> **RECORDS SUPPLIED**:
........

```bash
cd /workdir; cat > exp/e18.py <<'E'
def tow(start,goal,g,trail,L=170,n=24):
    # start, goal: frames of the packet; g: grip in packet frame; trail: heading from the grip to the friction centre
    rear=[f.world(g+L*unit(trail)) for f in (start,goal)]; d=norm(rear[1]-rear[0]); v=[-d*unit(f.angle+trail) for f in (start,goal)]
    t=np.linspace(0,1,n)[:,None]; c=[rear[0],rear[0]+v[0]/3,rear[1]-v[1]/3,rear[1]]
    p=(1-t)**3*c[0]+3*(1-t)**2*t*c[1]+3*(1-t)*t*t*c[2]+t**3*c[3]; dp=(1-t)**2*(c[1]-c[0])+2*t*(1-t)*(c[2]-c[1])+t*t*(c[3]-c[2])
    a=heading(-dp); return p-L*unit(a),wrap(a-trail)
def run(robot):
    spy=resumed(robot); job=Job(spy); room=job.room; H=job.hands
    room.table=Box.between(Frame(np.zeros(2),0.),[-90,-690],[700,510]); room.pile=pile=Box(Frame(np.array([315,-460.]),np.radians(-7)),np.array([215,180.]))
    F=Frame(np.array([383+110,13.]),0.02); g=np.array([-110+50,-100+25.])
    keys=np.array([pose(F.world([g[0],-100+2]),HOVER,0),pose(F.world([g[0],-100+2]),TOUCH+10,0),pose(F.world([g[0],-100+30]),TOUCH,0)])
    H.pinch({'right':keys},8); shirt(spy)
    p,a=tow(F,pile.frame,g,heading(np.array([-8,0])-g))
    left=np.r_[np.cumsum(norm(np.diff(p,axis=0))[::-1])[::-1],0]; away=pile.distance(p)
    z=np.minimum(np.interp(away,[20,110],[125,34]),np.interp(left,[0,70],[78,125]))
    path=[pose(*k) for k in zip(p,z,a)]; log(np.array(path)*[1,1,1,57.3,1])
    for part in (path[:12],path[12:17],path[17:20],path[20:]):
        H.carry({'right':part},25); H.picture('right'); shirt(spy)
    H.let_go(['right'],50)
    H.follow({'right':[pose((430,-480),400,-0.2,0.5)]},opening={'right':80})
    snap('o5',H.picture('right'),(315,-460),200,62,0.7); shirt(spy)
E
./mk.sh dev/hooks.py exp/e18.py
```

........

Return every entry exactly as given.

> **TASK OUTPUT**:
```bash
cd /workdir; cat > exp/e18.py <<'E'
def tow(start,goal,g,trail,L=170,n=24):
    # start, goal: frames of the packet; g: grip in packet frame; trail: heading from the grip to the friction centre
    rear=[f.world(g+L*unit(trail)) for f in (start,goal)]; d=norm(rear[1]-rear[0]); v=[-d*unit(f.angle+trail) for f in (start,goal)]
    t=np.linspace(0,1,n)[:,None]; c=[rear[0],rear[0]+v[0]/3,rear[1]-v[1]/3,rear[1]]
    p=(1-t)**3*c[0]+3*(1-t)**2*t*c[1]+3*(1-t)*t*t*c[2]+t**3*c[3]; dp=(1-t)**2*(c[1]-c[0])+2*t*(1-t)*(c[2]-c[1])+t*t*(c[3]-c[2])
    a=heading(-dp); return p-L*unit(a),wrap(a-trail)
def run(robot):
    spy=resumed(robot); job=Job(spy); room=job.room; H=job.hands
    room.table=Box.between(Frame(np.zeros(2),0.),[-90,-690],[700,510]); room.pile=pile=Box(Frame(np.array([315,-460.]),np.radians(-7)),np.array([215,180.]))
    F=Frame(np.array([383+110,13.]),0.02); g=np.array([-110+50,-100+25.])
    keys=np.array([pose(F.world([g[0],-100+2]),HOVER,0),pose(F.world([g[0],-100+2]),TOUCH+10,0),pose(F.world([g[0],-100+30]),TOUCH,0)])
    H.pinch({'right':keys},8); shirt(spy)
    p,a=tow(F,pile.frame,g,heading(np.array([-8,0])-g))
    left=np.r_[np.cumsum(norm(np.diff(p,axis=0))[::-1])[::-1],0]; away=pile.distance(p)
    z=np.minimum(np.interp(away,[20,110],[125,34]),np.interp(left,[0,70],[78,125]))
    path=[pose(*k) for k in zip(p,z,a)]; log(np.array(path)*[1,1,1,57.3,1])
    for part in (path[:12],path[12:17],path[17:20],path[20:]):
        H.carry({'right':part},25); H.picture('right'); shirt(spy)
    H.let_go(['right'],50)
    H.follow({'right':[pose((430,-480),400,-0.2,0.5)]},opening={'right':80})
    snap('o5',H.picture('right'),(315,-460),200,62,0.7); shirt(spy)
E
./mk.sh dev/hooks.py exp/e18.py
```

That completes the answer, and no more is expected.